1 Troy Dassler September 18, 2009 at 7:09 pm

I agree, the dragonfly tv folks have done an amazing job with the videos and teacher guides. I liked your question on Tuesday at the NISE Net workshop bringing up the appropriateness of the nano scale in K-12 education. I have been in contact with a few educators about this over the last few years. I have taken the approach (as a first grade teacher) that there are specific skills and concept development that needs to happen when children are developmentally “ready” for higher level understanding of complex ideas. I see that my role is to assure that students have the knowledge necessary to advance to the next level. (See AAAS atlas maps) I really wish there were more studies of child understanding of scale.

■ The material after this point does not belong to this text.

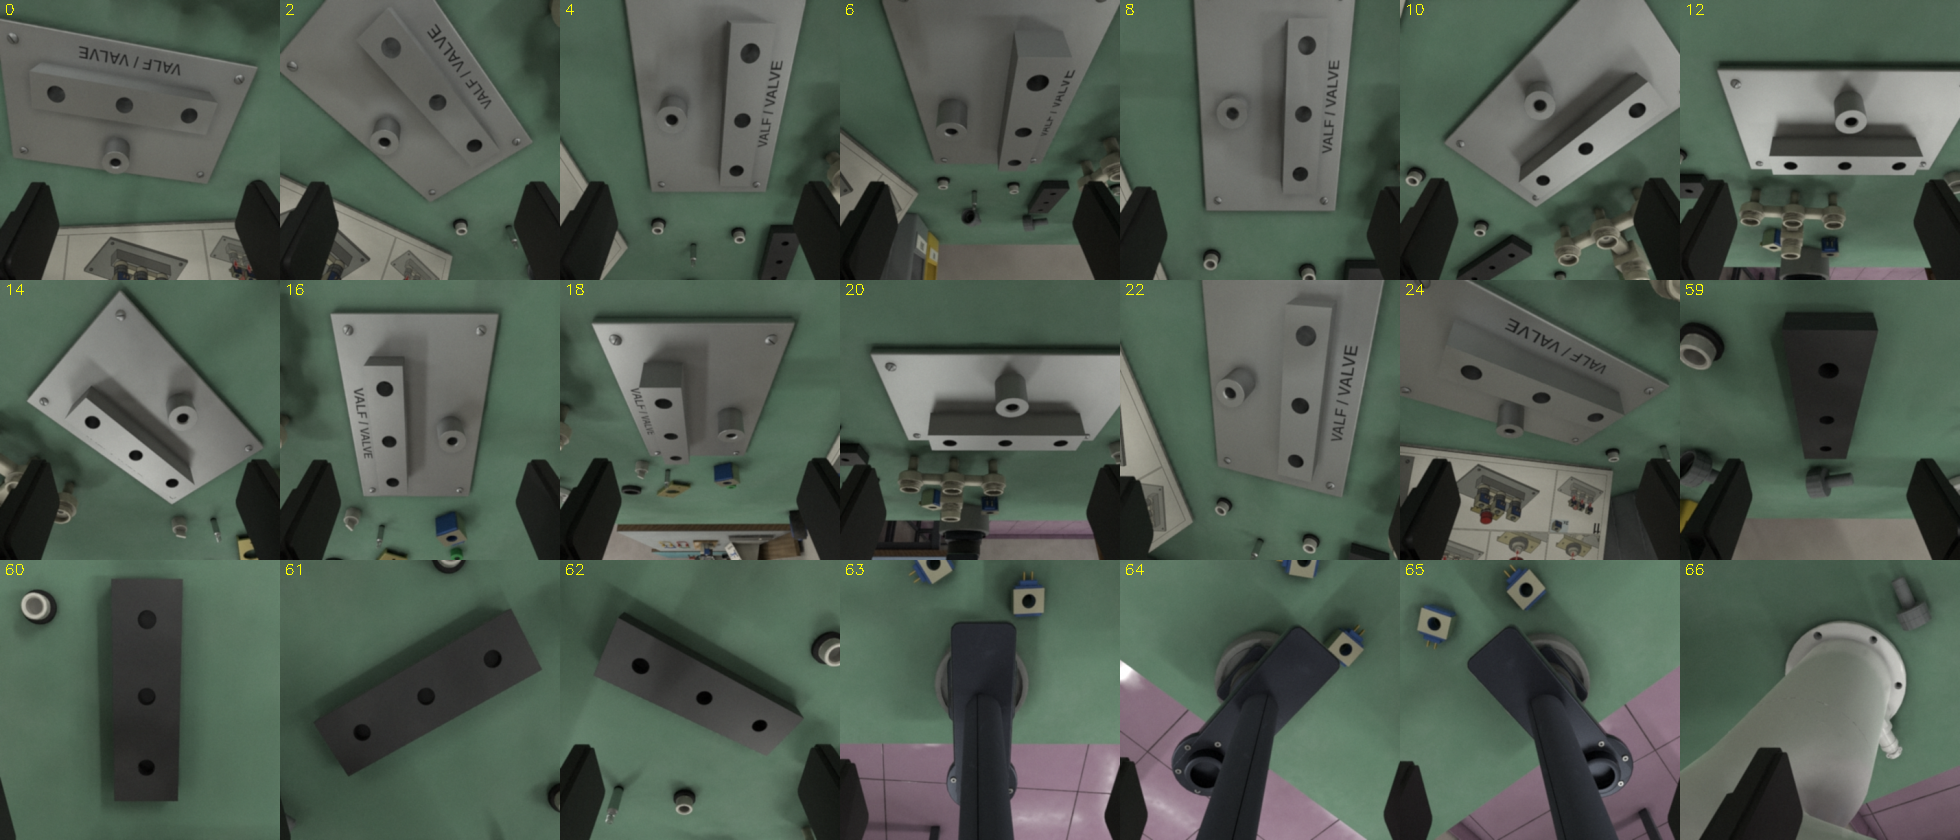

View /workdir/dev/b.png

The other obstacle that we have is that children are learning about the nano scale on the street. They are learning a lot of misinformation about nanotechnology. Comic books, cartoons, video games are all talking about nanobots and grey goo that envelops the world on a very macro scale. As an educator, it is a lot easier to teach about new technology than it is to undo years of misinformation and fiction. So, I have been debating with educators about the appropriateness of introducing the nanoscale at an earlier age than would be developmentally appropriate.

Just some random thoughts.

Thanks again for the discussion about nano toxicity.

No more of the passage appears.